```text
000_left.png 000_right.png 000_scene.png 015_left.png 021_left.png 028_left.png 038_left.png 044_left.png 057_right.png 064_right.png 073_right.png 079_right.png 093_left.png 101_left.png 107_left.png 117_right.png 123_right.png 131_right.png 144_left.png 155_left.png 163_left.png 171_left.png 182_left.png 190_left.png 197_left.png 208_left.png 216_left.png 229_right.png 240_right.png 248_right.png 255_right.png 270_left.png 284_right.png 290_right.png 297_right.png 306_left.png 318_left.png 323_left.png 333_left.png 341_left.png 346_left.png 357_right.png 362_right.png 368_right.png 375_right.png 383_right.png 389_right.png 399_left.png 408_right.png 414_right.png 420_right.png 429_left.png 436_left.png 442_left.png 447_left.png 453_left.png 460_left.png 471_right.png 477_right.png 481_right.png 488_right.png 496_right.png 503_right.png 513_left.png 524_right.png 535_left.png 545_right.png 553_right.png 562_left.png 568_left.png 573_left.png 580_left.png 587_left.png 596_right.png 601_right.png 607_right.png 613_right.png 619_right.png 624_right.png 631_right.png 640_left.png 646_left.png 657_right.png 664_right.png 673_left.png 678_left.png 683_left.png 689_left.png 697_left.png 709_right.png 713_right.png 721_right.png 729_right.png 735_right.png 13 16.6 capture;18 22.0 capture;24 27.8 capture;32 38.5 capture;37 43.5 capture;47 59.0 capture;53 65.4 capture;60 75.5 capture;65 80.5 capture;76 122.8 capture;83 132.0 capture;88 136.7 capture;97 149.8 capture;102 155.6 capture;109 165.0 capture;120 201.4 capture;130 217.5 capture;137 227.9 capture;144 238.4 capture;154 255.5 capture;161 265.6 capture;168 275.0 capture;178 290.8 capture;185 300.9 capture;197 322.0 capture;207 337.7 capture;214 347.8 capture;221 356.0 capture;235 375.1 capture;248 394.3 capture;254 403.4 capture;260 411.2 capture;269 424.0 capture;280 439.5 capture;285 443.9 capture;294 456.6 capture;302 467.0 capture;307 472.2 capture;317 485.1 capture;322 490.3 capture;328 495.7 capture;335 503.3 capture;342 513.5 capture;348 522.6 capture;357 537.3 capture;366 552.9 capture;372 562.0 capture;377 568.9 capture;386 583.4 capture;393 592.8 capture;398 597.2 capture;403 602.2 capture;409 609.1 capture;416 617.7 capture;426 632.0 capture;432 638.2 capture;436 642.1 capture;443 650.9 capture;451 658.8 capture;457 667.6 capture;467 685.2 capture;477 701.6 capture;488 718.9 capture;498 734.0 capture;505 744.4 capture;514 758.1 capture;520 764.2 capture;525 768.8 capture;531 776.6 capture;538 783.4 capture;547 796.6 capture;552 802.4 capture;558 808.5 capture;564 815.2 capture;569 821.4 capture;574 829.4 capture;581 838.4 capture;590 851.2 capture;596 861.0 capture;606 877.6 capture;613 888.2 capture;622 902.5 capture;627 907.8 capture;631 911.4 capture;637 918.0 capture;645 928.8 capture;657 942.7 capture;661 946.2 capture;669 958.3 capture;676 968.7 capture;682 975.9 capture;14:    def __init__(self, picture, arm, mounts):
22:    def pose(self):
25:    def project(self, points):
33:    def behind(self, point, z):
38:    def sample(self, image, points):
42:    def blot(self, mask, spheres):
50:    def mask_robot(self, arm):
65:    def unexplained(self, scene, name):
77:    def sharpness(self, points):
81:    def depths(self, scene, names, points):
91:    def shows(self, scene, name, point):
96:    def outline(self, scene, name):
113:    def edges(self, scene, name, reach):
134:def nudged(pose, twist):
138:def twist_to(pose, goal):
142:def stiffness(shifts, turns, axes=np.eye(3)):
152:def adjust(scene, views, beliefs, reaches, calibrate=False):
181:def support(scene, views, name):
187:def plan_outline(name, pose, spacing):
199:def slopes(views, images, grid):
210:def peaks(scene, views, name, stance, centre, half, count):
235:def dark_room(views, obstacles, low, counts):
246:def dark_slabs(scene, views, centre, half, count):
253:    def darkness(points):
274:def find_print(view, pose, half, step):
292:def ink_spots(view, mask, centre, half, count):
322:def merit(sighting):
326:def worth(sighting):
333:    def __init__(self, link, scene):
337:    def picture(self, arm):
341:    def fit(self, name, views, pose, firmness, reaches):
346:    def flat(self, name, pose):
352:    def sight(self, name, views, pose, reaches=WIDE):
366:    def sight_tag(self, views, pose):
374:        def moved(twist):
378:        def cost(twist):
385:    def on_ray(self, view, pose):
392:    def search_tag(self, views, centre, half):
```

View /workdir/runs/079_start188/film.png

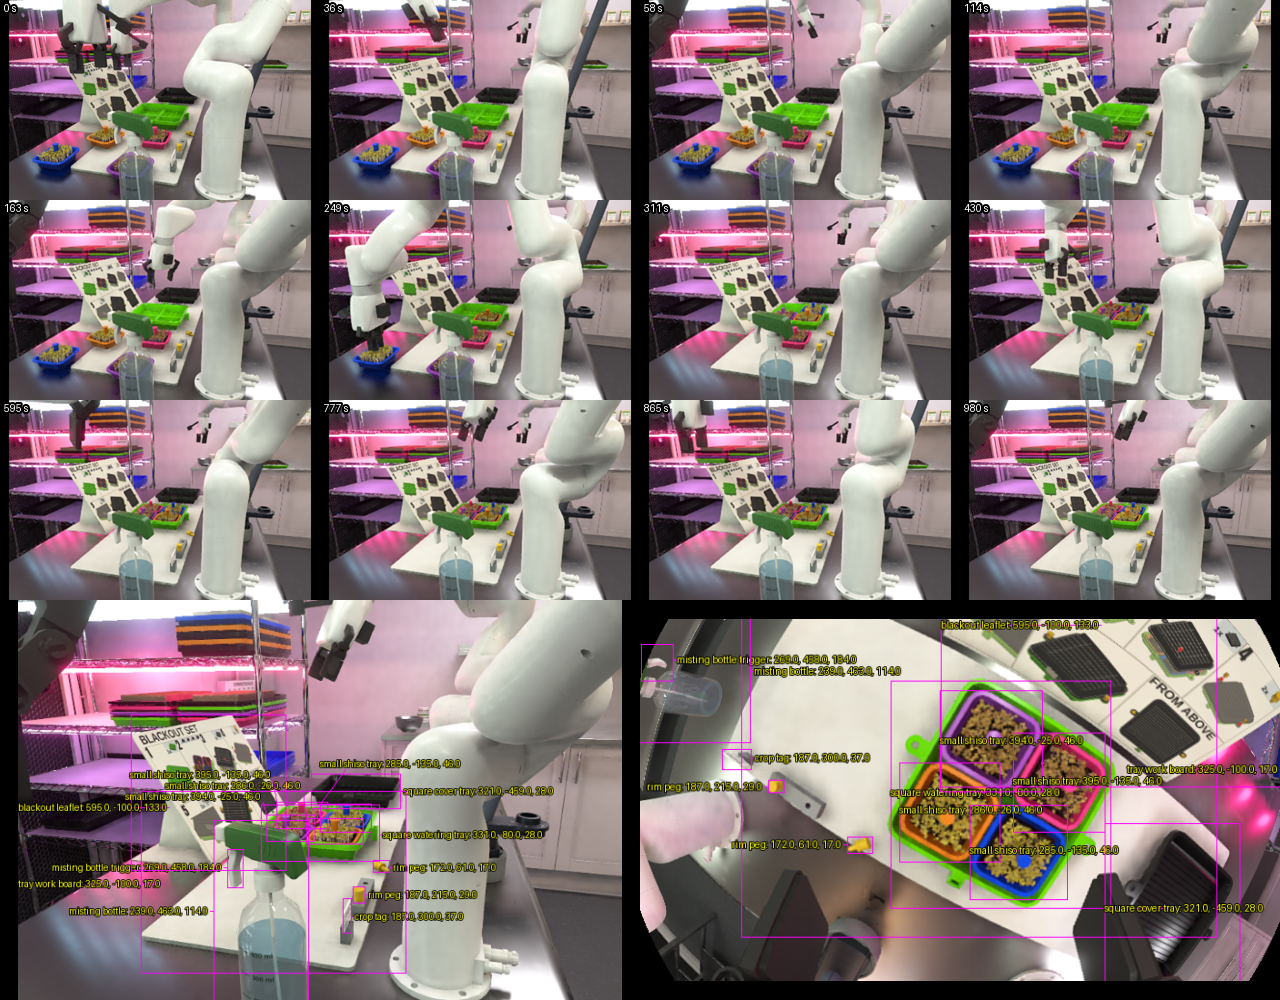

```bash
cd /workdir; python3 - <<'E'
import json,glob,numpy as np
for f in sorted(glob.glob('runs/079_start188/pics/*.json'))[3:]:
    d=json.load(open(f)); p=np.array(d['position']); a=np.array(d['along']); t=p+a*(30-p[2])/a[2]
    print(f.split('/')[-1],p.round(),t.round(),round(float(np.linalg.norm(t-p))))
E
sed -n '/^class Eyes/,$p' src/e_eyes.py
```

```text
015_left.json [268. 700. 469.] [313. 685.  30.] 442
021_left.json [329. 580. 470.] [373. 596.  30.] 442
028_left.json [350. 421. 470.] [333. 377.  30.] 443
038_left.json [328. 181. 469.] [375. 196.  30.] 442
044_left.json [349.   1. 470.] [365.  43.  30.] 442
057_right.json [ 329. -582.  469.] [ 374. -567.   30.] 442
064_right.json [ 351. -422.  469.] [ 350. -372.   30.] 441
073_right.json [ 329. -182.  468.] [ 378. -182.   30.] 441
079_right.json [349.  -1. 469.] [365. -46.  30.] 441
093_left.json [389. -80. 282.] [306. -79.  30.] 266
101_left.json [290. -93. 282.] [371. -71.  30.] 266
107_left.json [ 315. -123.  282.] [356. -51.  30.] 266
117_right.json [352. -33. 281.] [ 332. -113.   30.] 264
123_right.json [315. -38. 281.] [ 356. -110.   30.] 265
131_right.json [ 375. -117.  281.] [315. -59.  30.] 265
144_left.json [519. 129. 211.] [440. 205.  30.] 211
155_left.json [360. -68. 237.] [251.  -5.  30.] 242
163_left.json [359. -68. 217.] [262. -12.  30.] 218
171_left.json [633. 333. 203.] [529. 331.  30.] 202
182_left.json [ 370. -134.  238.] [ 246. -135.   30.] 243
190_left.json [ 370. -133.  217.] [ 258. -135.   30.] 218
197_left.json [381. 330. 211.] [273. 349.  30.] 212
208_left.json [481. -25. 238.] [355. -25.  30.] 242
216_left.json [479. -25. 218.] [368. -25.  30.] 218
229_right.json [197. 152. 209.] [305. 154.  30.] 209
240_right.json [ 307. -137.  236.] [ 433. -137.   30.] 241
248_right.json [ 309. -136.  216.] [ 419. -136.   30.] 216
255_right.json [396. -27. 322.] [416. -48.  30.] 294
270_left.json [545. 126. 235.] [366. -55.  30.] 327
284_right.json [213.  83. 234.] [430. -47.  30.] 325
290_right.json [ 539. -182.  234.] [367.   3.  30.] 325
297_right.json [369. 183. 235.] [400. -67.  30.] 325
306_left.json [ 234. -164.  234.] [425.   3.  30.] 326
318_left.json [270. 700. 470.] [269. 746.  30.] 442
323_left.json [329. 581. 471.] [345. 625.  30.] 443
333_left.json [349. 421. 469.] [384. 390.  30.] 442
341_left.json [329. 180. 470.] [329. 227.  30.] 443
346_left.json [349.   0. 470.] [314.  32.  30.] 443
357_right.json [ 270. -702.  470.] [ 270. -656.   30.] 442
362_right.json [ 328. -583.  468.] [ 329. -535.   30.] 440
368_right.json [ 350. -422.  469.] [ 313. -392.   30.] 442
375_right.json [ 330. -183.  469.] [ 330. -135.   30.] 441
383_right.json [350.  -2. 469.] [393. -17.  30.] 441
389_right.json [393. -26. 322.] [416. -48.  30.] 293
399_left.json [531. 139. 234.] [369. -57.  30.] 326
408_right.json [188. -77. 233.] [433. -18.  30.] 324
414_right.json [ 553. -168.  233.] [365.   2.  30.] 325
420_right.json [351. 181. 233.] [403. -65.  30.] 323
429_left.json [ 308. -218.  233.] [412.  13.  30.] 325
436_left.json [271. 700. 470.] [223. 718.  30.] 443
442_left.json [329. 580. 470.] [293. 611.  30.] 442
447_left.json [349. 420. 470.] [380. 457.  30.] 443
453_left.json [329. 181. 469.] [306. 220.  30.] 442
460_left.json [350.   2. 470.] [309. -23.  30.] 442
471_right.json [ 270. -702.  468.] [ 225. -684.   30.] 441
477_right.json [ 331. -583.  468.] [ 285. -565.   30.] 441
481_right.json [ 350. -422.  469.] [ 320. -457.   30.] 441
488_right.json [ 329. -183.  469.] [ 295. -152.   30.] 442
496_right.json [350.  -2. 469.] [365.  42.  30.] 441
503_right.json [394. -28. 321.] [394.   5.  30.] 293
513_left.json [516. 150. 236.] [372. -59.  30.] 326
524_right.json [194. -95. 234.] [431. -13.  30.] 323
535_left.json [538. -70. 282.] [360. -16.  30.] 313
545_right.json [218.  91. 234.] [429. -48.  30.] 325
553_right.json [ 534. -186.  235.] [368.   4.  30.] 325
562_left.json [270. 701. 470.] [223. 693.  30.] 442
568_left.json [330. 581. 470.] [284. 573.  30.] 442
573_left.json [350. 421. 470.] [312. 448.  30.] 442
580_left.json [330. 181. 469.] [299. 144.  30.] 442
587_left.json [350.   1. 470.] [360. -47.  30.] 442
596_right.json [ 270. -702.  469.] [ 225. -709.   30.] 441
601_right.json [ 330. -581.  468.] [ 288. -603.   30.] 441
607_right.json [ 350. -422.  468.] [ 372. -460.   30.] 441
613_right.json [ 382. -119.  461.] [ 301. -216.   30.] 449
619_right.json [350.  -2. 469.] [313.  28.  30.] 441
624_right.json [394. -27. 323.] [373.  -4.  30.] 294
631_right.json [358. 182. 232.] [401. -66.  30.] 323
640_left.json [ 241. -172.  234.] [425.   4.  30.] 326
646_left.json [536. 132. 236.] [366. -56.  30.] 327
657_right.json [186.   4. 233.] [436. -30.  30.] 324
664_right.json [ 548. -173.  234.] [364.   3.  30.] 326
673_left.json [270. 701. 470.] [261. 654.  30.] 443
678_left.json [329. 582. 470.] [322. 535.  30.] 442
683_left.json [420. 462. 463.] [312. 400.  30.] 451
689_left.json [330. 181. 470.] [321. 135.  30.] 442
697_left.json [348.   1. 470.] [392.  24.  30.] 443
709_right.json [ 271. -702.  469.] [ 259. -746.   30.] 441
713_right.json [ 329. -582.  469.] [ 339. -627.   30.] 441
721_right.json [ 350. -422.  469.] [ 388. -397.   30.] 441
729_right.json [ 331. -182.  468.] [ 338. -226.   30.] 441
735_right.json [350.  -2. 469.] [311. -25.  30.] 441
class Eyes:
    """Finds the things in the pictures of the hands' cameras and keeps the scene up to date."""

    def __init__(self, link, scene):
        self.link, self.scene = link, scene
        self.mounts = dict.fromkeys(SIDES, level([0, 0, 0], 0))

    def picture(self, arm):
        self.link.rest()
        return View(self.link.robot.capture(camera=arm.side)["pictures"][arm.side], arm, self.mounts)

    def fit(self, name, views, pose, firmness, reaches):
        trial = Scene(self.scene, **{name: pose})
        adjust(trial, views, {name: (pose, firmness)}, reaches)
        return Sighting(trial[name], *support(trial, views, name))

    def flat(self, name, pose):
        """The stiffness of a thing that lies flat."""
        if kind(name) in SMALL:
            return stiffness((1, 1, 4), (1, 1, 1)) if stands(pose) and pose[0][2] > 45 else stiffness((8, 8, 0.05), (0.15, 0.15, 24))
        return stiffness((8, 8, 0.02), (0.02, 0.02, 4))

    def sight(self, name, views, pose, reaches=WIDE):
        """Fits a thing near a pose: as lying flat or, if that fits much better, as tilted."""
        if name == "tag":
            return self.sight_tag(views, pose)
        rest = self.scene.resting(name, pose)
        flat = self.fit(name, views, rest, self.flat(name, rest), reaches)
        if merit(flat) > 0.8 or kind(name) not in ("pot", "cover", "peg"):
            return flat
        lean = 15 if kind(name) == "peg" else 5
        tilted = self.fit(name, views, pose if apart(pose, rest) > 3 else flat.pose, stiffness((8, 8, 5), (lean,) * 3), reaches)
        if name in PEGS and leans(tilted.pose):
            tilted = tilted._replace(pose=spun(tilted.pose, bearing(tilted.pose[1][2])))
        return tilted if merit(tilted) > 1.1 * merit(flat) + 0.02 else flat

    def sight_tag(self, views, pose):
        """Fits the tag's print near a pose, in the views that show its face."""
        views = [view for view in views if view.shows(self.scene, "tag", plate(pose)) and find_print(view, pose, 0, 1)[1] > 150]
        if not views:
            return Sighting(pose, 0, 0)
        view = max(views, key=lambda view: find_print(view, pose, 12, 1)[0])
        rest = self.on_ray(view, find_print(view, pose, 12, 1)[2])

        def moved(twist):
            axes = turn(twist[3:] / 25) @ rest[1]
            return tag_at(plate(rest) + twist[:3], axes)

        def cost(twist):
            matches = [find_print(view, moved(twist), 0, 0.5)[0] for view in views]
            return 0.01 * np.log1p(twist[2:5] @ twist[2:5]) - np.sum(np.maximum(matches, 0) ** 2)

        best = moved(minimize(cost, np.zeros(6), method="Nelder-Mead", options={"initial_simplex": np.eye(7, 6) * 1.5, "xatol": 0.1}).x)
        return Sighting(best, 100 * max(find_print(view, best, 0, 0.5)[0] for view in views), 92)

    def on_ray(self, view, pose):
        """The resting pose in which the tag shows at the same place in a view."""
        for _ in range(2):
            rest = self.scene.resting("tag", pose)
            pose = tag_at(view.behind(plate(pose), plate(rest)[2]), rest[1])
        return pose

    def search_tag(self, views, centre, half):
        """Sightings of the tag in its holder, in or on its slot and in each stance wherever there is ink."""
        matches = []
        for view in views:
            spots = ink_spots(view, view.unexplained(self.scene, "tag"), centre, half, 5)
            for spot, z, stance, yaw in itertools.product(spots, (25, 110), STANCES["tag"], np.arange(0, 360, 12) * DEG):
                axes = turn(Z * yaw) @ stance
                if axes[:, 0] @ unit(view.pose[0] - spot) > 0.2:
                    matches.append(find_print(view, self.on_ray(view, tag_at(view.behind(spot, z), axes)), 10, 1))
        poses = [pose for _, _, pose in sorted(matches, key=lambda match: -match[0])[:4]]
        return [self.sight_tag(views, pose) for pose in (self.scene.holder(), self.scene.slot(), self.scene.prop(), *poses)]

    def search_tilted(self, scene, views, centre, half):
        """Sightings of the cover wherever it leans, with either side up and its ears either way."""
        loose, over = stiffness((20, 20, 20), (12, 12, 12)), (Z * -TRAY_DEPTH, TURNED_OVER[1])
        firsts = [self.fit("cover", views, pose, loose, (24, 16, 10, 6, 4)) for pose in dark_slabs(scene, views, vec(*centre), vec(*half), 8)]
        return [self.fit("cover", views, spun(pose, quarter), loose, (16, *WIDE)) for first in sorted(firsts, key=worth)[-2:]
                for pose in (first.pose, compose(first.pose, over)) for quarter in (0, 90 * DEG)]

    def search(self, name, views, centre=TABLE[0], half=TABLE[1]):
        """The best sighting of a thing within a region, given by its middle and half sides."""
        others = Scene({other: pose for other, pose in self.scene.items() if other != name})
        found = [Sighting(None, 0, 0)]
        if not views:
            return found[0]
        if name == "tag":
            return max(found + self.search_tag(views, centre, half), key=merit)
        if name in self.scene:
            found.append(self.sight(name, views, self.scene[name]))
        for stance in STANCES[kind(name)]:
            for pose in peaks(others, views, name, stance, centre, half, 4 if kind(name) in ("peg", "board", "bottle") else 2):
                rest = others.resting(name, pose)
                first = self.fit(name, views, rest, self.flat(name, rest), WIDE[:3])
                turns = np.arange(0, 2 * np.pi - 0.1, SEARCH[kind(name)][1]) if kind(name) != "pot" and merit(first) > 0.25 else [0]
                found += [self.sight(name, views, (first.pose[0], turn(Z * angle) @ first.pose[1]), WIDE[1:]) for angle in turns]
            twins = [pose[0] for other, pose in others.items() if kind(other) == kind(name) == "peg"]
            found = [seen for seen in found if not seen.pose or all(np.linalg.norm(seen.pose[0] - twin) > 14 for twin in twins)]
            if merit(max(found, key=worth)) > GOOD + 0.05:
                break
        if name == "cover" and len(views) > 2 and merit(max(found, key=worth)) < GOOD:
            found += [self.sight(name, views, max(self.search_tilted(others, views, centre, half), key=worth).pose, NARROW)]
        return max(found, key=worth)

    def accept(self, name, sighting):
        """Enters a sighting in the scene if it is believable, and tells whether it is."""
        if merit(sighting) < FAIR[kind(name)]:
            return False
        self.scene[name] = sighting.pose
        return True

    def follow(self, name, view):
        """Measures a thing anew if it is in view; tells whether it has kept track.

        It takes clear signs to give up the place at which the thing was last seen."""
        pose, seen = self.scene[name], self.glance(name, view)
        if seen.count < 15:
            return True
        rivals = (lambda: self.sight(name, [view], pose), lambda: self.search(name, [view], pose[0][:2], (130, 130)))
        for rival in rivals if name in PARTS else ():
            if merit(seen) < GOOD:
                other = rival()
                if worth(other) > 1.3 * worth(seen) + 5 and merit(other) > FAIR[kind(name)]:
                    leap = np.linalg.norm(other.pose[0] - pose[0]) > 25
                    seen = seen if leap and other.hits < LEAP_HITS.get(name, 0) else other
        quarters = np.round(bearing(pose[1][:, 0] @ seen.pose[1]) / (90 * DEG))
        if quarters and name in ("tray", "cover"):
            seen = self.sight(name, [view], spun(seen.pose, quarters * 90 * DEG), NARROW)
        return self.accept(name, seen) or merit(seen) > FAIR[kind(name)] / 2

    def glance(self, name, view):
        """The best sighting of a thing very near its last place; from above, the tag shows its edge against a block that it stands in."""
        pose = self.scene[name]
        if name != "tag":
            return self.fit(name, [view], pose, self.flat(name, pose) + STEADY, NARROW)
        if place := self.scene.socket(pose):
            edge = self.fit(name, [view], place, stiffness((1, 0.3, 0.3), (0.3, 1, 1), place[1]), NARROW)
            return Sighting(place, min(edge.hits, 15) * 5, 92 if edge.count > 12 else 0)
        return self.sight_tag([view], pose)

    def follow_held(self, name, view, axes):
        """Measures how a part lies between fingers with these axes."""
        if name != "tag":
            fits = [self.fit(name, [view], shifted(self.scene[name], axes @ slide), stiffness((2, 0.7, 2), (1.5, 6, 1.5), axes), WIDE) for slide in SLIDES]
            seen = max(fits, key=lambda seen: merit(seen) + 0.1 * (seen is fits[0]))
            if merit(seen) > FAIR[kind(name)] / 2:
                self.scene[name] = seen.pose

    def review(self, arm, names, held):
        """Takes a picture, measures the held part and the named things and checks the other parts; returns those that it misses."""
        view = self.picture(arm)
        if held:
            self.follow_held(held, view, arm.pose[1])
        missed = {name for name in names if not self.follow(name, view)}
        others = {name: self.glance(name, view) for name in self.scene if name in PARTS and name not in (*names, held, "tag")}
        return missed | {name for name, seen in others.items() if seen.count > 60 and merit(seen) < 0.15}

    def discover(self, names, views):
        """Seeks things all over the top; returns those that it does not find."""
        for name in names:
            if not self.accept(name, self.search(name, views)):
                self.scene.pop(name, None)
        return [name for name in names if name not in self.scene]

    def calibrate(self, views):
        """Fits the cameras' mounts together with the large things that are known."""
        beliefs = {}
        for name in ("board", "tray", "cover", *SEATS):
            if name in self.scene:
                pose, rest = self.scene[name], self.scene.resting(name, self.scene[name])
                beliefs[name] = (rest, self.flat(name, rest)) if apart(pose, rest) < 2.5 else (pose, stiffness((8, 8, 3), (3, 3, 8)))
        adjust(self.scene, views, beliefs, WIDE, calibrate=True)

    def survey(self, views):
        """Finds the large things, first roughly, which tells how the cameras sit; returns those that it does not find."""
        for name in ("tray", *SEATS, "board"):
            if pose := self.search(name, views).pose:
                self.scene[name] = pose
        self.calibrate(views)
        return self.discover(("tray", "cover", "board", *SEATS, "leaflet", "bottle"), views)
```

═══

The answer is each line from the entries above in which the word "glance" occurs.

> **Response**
        pose, seen = self.scene[name], self.glance(name, view)
    def glance(self, name, view):
        others = {name: self.glance(name, view) for name in self.scene if name in PARTS and name not in (*names, held, "tag")}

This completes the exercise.